1965: Enoch Powell, shadow defence secretary, 15 votes, 5 per cent of the total. Ted Heath, shadow chancellor, beat the other candidate, Reginald Maudling, shadow foreign secretary. Powell’s poor showing emboldened Heath to sack him from the shadow cabinet three years later for his “Rivers of Blood” speech.

1975: Hugh Fraser, former secretary of state for air, 16 votes, 6 per cent. Margaret Thatcher, shadow environment secretary, beat Heath in the first ballot, and then William Whitelaw, Geoffrey Howe and Jim Prior in the second after Heath withdrew.

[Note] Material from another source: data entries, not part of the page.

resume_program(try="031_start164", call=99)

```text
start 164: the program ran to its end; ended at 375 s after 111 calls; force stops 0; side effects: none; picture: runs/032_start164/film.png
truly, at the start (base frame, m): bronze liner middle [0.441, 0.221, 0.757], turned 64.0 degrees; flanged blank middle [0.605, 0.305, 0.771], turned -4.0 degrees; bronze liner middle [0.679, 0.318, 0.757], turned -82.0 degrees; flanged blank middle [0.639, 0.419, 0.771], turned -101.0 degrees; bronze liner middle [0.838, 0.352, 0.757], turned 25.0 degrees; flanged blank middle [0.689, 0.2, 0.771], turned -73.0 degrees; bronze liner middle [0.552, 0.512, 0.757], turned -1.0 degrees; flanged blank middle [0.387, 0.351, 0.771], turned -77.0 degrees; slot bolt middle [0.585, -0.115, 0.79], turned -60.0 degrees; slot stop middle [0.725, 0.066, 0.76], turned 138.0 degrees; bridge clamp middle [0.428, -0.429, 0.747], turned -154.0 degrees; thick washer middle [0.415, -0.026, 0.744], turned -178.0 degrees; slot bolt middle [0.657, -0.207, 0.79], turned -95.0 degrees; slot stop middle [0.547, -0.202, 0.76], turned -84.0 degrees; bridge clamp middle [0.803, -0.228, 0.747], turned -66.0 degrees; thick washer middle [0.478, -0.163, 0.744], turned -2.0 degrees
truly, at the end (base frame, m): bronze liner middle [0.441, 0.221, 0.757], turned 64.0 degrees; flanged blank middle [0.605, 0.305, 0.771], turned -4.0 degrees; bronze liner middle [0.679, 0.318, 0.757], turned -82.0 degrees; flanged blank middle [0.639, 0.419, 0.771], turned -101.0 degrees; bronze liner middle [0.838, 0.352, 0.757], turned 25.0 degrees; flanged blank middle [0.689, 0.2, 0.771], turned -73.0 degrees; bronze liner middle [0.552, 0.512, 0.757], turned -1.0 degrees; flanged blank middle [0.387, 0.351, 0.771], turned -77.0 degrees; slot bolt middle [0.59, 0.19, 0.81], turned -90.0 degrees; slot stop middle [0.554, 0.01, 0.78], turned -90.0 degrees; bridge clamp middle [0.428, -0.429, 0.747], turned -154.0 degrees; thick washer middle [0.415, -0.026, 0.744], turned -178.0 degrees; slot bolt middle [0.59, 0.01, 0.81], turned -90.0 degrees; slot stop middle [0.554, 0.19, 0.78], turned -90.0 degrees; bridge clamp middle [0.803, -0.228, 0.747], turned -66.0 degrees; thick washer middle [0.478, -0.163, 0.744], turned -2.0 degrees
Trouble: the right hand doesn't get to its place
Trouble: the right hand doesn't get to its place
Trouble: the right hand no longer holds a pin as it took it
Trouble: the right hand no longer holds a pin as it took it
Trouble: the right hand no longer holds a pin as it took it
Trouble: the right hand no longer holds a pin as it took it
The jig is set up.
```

1989: Sir Anthony Meyer, backbencher, third baronet, 33 votes, 10 per cent. Thatcher defeated the pro-EC protest candidate by an overwhelming margin, but another 27 MPs abstained and she seemed mortal for the first time. He was deselected for his disloyalty, joined an outfit called the Pro-Euro Conservative Party set up in 1999 by former Tory MEPs, and later the Liberal Democrats.

1990: Douglas Hurd, foreign secretary, 56 votes, 15 per cent. Entered the second round after Thatcher failed to beat Michael Heseltine by the required 15 per cent margin; Thatcher withdrew and John Major defeated Heseltine.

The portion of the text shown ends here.